Para que servem os dias mundiais?

Os dias mundiais servem para promover a consciencialização da opinião publica e mobilizar a vontade política e recursos para resolver problemas globais. Estas datas deveriam servir para incentivar ações coordenadas entre governos, sociedade civil, setores público e privado, e cidadãos para abordar questões globais. E, a obesidade é um problema à escala mundial. A OMS estima que haverá 700 milhões de pessoas obesas em 2025, parte de um total de 2,3 mil milhões de adultos com excesso de peso. Em Portugal, a prevalência da obesidade é uma das mais elevadas da Europa, com quase 29% dos portugueses entre os 25 e os 74 anos a viver com esta doença. A pré-obesidade afeta 67,6% da população portuguesa. A obesidade atinge cerca de 12% das crianças e perto de 30% das crianças têm pré-obesidade. Estes dados são alarmantes. Se nada for feito, iremos ter uma sociedade mais doente, com menor esperança de vida, menos produtiva e mais empobrecida. É imperioso implementar medidas eficazes de prevenção de obesidade, mas para aqueles que já têm a doença instalada… a prevenção já vem tarde. Para esses precisamos de conhecer a doença e as suas complicações e tratar de preferência a obesidade antes das complicações se instalarem.

A Obesidade é uma doença?

Sim, a obesidade é uma doença! A obesidade é uma doença crónica, complexa, multifatorial influenciada por fatores genéticos, biológicos, ambientais e psicológicos, que é subdiagnosticada, subtratada e incompreendida, mas, que conhecemos muito bem as suas consequências. A obesidade está associada a mais de 200 doenças ou comorbilidades - os 4 M (consequências Metabólicas, Mecânicas, Mentais e Monetárias).

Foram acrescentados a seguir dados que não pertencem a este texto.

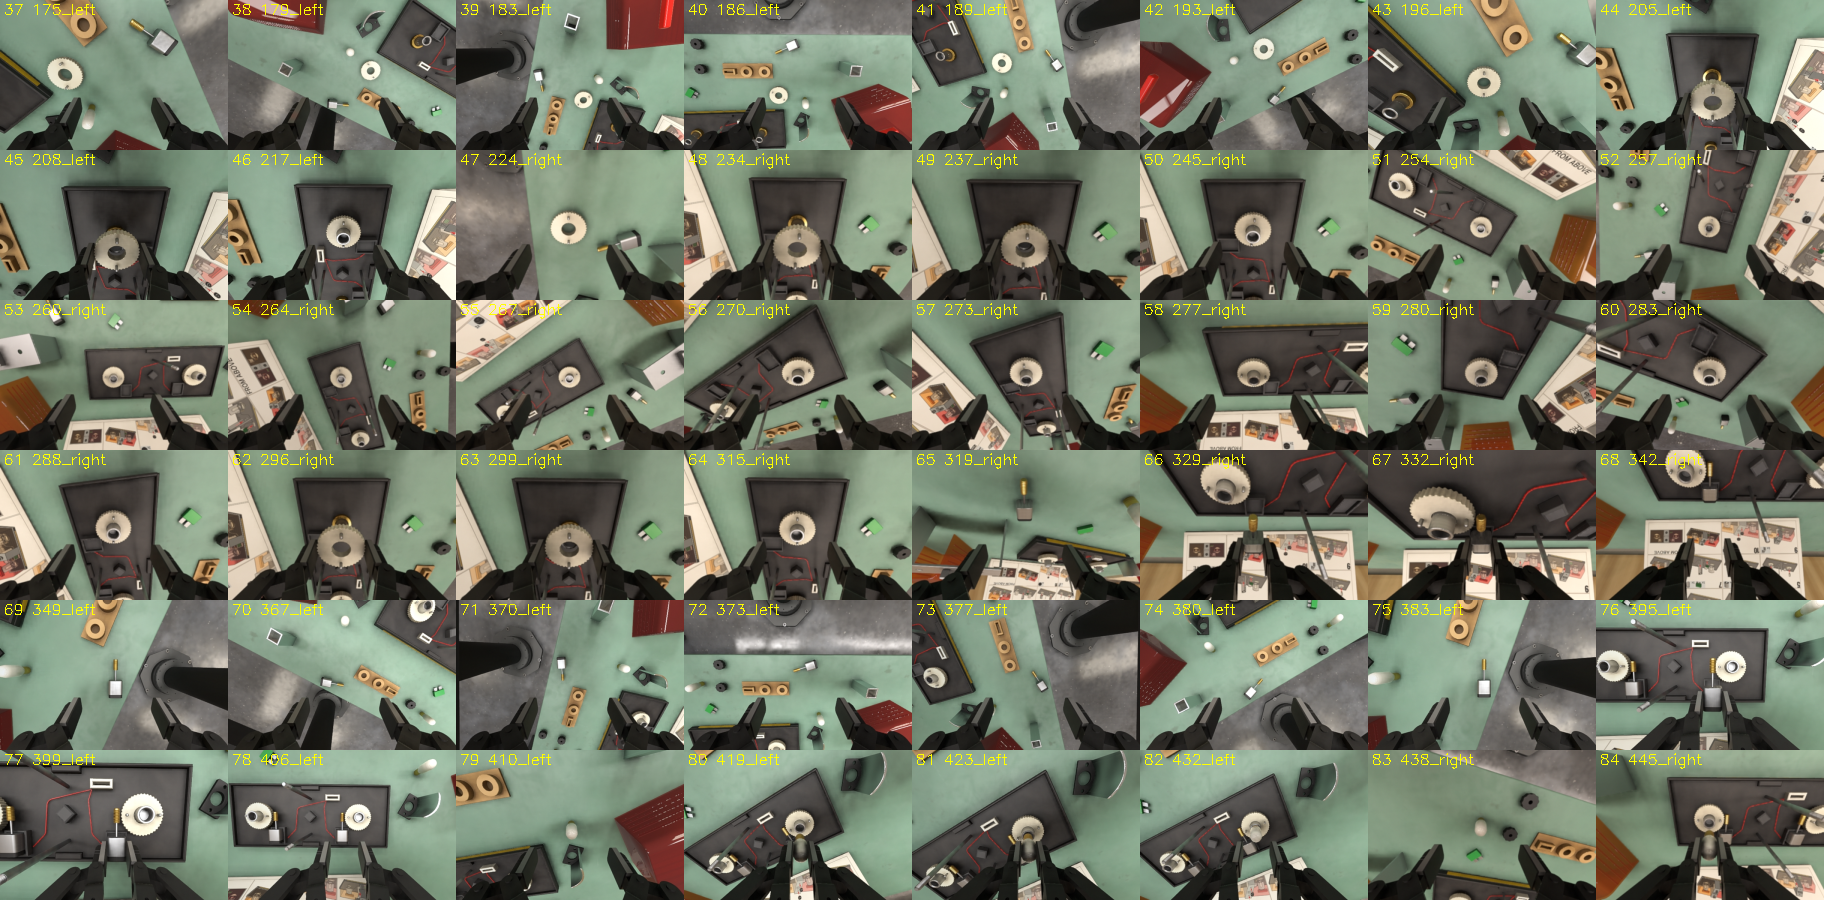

A Obesidade tem Tratamentos!

O tratamento da obesidade assenta em 3 pilares: a intervenção psicológica e comportamental, a terapêutica farmacológica e a terapêutica cirúrgica. A modificação do estilo de vida (nutrição e atividade física) não são tratamentos da obesidade, mas outcomes do tratamento da obesidade.

O tratamento da obesidade não se deve focar no peso, mas, na redução, regressão ou prevenção das comorbilidades associadas. Se reduzirmos o peso em 5%, 10% ou 15% assistimos a uma redução ou até reversão das múltiplas comorbilidades associadas à obesidade e ainda melhoria da qualidade de vida e aumento da esperança média de vida.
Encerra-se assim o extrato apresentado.